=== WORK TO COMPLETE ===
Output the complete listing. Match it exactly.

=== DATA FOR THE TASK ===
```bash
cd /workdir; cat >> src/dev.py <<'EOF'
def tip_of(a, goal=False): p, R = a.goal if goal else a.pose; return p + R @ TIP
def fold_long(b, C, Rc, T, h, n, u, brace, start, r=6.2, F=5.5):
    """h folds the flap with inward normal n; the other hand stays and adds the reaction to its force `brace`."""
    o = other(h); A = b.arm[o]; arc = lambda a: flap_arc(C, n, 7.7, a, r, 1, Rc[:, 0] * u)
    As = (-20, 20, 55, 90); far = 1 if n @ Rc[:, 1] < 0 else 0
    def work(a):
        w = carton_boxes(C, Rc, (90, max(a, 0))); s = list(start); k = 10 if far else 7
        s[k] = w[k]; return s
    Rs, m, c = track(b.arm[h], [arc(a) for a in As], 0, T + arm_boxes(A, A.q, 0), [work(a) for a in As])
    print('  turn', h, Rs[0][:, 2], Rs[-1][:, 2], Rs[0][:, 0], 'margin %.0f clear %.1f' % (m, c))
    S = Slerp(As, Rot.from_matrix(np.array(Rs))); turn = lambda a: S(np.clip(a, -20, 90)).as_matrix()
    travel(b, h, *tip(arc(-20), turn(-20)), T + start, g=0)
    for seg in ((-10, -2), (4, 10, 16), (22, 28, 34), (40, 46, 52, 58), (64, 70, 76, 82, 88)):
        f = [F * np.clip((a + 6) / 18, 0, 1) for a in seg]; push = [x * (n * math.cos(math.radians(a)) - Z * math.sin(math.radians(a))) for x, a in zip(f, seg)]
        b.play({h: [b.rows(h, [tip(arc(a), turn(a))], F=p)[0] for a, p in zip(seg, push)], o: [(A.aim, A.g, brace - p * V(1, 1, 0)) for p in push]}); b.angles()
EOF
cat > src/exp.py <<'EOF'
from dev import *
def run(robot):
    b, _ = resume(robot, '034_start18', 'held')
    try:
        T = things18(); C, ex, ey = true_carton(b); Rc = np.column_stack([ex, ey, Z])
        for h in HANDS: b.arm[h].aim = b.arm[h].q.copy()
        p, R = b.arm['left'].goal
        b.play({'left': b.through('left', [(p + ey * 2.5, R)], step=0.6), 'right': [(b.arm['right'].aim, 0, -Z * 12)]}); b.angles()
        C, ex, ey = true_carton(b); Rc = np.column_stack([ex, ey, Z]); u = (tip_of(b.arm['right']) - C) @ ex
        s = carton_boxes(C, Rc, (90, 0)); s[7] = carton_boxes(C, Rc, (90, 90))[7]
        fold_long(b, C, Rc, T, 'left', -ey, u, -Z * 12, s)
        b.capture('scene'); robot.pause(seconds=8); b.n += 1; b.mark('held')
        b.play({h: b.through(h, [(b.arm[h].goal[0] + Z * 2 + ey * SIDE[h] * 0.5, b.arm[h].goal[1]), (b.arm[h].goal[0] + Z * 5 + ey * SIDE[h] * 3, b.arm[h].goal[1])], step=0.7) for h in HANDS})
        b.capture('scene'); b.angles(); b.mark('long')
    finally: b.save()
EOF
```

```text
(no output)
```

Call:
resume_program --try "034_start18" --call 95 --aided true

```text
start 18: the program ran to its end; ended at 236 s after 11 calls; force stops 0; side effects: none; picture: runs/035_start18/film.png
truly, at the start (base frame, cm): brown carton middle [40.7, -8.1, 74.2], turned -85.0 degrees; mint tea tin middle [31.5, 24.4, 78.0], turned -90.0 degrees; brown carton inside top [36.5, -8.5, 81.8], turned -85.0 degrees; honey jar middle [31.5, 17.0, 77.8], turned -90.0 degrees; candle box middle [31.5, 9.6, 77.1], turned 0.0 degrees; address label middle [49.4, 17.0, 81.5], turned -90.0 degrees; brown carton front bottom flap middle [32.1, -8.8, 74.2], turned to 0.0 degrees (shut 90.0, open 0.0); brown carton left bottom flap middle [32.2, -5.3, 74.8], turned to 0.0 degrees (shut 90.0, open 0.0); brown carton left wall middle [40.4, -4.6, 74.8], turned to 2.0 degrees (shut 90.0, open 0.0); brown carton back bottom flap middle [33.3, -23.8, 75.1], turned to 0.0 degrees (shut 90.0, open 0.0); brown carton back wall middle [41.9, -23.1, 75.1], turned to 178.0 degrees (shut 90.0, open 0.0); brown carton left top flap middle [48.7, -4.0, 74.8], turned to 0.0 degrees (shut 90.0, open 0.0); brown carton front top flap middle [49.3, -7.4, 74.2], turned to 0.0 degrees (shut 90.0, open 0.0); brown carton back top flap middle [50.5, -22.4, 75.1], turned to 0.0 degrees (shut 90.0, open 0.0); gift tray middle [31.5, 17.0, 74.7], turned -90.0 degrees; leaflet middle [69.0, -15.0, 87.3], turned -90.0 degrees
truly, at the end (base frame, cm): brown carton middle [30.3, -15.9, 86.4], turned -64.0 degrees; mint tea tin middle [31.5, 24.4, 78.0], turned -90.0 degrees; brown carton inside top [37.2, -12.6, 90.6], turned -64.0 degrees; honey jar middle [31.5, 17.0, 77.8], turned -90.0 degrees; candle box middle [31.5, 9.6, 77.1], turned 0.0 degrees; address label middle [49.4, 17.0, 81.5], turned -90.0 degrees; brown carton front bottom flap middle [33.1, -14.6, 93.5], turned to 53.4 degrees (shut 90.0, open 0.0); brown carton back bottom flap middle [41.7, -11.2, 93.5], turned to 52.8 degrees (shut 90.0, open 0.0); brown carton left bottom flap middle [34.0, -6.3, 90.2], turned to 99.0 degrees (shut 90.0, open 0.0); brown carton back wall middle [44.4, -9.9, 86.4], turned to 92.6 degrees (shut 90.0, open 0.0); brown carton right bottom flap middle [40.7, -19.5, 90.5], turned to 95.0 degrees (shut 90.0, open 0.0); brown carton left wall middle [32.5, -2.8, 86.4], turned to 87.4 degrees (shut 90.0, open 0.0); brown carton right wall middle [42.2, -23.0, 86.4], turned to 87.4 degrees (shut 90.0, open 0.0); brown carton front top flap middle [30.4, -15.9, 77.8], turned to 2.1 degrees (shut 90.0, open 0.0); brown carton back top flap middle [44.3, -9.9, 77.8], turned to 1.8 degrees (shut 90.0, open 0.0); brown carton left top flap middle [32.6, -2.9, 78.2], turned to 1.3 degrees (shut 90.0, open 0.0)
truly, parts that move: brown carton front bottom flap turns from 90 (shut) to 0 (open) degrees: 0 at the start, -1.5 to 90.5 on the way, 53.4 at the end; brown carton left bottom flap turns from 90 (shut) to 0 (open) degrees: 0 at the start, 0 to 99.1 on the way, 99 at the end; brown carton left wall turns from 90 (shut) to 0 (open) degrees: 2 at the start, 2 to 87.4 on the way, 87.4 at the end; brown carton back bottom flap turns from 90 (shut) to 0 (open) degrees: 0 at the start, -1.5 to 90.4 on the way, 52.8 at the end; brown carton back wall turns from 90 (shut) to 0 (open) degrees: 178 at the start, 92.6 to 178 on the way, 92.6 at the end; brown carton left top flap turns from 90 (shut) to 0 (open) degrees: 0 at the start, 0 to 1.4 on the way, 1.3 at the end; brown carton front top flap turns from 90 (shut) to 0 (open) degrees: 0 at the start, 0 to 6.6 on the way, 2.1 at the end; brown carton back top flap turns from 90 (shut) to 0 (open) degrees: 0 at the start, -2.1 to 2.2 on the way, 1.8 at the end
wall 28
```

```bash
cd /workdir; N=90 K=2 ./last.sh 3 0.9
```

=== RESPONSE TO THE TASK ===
```bash
cd /workdir; cat >> src/dev.py <<'EOF'
def tip_of(a, goal=False): p, R = a.goal if goal else a.pose; return p + R @ TIP
def fold_long(b, C, Rc, T, h, n, u, brace, start, r=6.2, F=5.5):
    """h folds the flap with inward normal n; the other hand stays and adds the reaction to its force `brace`."""
    o = other(h); A = b.arm[o]; arc = lambda a: flap_arc(C, n, 7.7, a, r, 1, Rc[:, 0] * u)
    As = (-20, 20, 55, 90); far = 1 if n @ Rc[:, 1] < 0 else 0
    def work(a):
        w = carton_boxes(C, Rc, (90, max(a, 0))); s = list(start); k = 10 if far else 7
        s[k] = w[k]; return s
    Rs, m, c = track(b.arm[h], [arc(a) for a in As], 0, T + arm_boxes(A, A.q, 0), [work(a) for a in As])
    print('  turn', h, Rs[0][:, 2], Rs[-1][:, 2], Rs[0][:, 0], 'margin %.0f clear %.1f' % (m, c))
    S = Slerp(As, Rot.from_matrix(np.array(Rs))); turn = lambda a: S(np.clip(a, -20, 90)).as_matrix()
    travel(b, h, *tip(arc(-20), turn(-20)), T + start, g=0)
    for seg in ((-10, -2), (4, 10, 16), (22, 28, 34), (40, 46, 52, 58), (64, 70, 76, 82, 88)):
        f = [F * np.clip((a + 6) / 18, 0, 1) for a in seg]; push = [x * (n * math.cos(math.radians(a)) - Z * math.sin(math.radians(a))) for x, a in zip(f, seg)]
        b.play({h: [b.rows(h, [tip(arc(a), turn(a))], F=p)[0] for a, p in zip(seg, push)], o: [(A.aim, A.g, brace - p * V(1, 1, 0)) for p in push]}); b.angles()
EOF
cat > src/exp.py <<'EOF'
from dev import *
def run(robot):
    b, _ = resume(robot, '034_start18', 'held')
    try:
        T = things18(); C, ex, ey = true_carton(b); Rc = np.column_stack([ex, ey, Z])
        for h in HANDS: b.arm[h].aim = b.arm[h].q.copy()
        p, R = b.arm['left'].goal
        b.play({'left': b.through('left', [(p + ey * 2.5, R)], step=0.6), 'right': [(b.arm['right'].aim, 0, -Z * 12)]}); b.angles()
        C, ex, ey = true_carton(b); Rc = np.column_stack([ex, ey, Z]); u = (tip_of(b.arm['right']) - C) @ ex
        s = carton_boxes(C, Rc, (90, 0)); s[7] = carton_boxes(C, Rc, (90, 90))[7]
        fold_long(b, C, Rc, T, 'left', -ey, u, -Z * 12, s)
        b.capture('scene'); robot.pause(seconds=8); b.n += 1; b.mark('held')
        b.play({h: b.through(h, [(b.arm[h].goal[0] + Z * 2 + ey * SIDE[h] * 0.5, b.arm[h].goal[1]), (b.arm[h].goal[0] + Z * 5 + ey * SIDE[h] * 3, b.arm[h].goal[1])], step=0.7) for h in HANDS})
        b.capture('scene'); b.angles(); b.mark('long')
    finally: b.save()
EOF
```

```text
(no output)
```

Call:
resume_program --try "034_start18" --call 95 --aided true

```text
start 18: the program ran to its end; ended at 236 s after 11 calls; force stops 0; side effects: none; picture: runs/035_start18/film.png
truly, at the start (base frame, cm): brown carton middle [40.7, -8.1, 74.2], turned -85.0 degrees; mint tea tin middle [31.5, 24.4, 78.0], turned -90.0 degrees; brown carton inside top [36.5, -8.5, 81.8], turned -85.0 degrees; honey jar middle [31.5, 17.0, 77.8], turned -90.0 degrees; candle box middle [31.5, 9.6, 77.1], turned 0.0 degrees; address label middle [49.4, 17.0, 81.5], turned -90.0 degrees; brown carton front bottom flap middle [32.1, -8.8, 74.2], turned to 0.0 degrees (shut 90.0, open 0.0); brown carton left bottom flap middle [32.2, -5.3, 74.8], turned to 0.0 degrees (shut 90.0, open 0.0); brown carton left wall middle [40.4, -4.6, 74.8], turned to 2.0 degrees (shut 90.0, open 0.0); brown carton back bottom flap middle [33.3, -23.8, 75.1], turned to 0.0 degrees (shut 90.0, open 0.0); brown carton back wall middle [41.9, -23.1, 75.1], turned to 178.0 degrees (shut 90.0, open 0.0); brown carton left top flap middle [48.7, -4.0, 74.8], turned to 0.0 degrees (shut 90.0, open 0.0); brown carton front top flap middle [49.3, -7.4, 74.2], turned to 0.0 degrees (shut 90.0, open 0.0); brown carton back top flap middle [50.5, -22.4, 75.1], turned to 0.0 degrees (shut 90.0, open 0.0); gift tray middle [31.5, 17.0, 74.7], turned -90.0 degrees; leaflet middle [69.0, -15.0, 87.3], turned -90.0 degrees
truly, at the end (base frame, cm): brown carton middle [30.3, -15.9, 86.4], turned -64.0 degrees; mint tea tin middle [31.5, 24.4, 78.0], turned -90.0 degrees; brown carton inside top [37.2, -12.6, 90.6], turned -64.0 degrees; honey jar middle [31.5, 17.0, 77.8], turned -90.0 degrees; candle box middle [31.5, 9.6, 77.1], turned 0.0 degrees; address label middle [49.4, 17.0, 81.5], turned -90.0 degrees; brown carton front bottom flap middle [33.1, -14.6, 93.5], turned to 53.4 degrees (shut 90.0, open 0.0); brown carton back bottom flap middle [41.7, -11.2, 93.5], turned to 52.8 degrees (shut 90.0, open 0.0); brown carton left bottom flap middle [34.0, -6.3, 90.2], turned to 99.0 degrees (shut 90.0, open 0.0); brown carton back wall middle [44.4, -9.9, 86.4], turned to 92.6 degrees (shut 90.0, open 0.0); brown carton right bottom flap middle [40.7, -19.5, 90.5], turned to 95.0 degrees (shut 90.0, open 0.0); brown carton left wall middle [32.5, -2.8, 86.4], turned to 87.4 degrees (shut 90.0, open 0.0); brown carton right wall middle [42.2, -23.0, 86.4], turned to 87.4 degrees (shut 90.0, open 0.0); brown carton front top flap middle [30.4, -15.9, 77.8], turned to 2.1 degrees (shut 90.0, open 0.0); brown carton back top flap middle [44.3, -9.9, 77.8], turned to 1.8 degrees (shut 90.0, open 0.0); brown carton left top flap middle [32.6, -2.9, 78.2], turned to 1.3 degrees (shut 90.0, open 0.0)
truly, parts that move: brown carton front bottom flap turns from 90 (shut) to 0 (open) degrees: 0 at the start, -1.5 to 90.5 on the way, 53.4 at the end; brown carton left bottom flap turns from 90 (shut) to 0 (open) degrees: 0 at the start, 0 to 99.1 on the way, 99 at the end; brown carton left wall turns from 90 (shut) to 0 (open) degrees: 2 at the start, 2 to 87.4 on the way, 87.4 at the end; brown carton back bottom flap turns from 90 (shut) to 0 (open) degrees: 0 at the start, -1.5 to 90.4 on the way, 52.8 at the end; brown carton back wall turns from 90 (shut) to 0 (open) degrees: 178 at the start, 92.6 to 178 on the way, 92.6 at the end; brown carton left top flap turns from 90 (shut) to 0 (open) degrees: 0 at the start, 0 to 1.4 on the way, 1.3 at the end; brown carton front top flap turns from 90 (shut) to 0 (open) degrees: 0 at the start, 0 to 6.6 on the way, 2.1 at the end; brown carton back top flap turns from 90 (shut) to 0 (open) degrees: 0 at the start, -2.1 to 2.2 on the way, 1.8 at the end
wall 28
```

```bash
cd /workdir; N=90 K=2 ./last.sh 3 0.9
```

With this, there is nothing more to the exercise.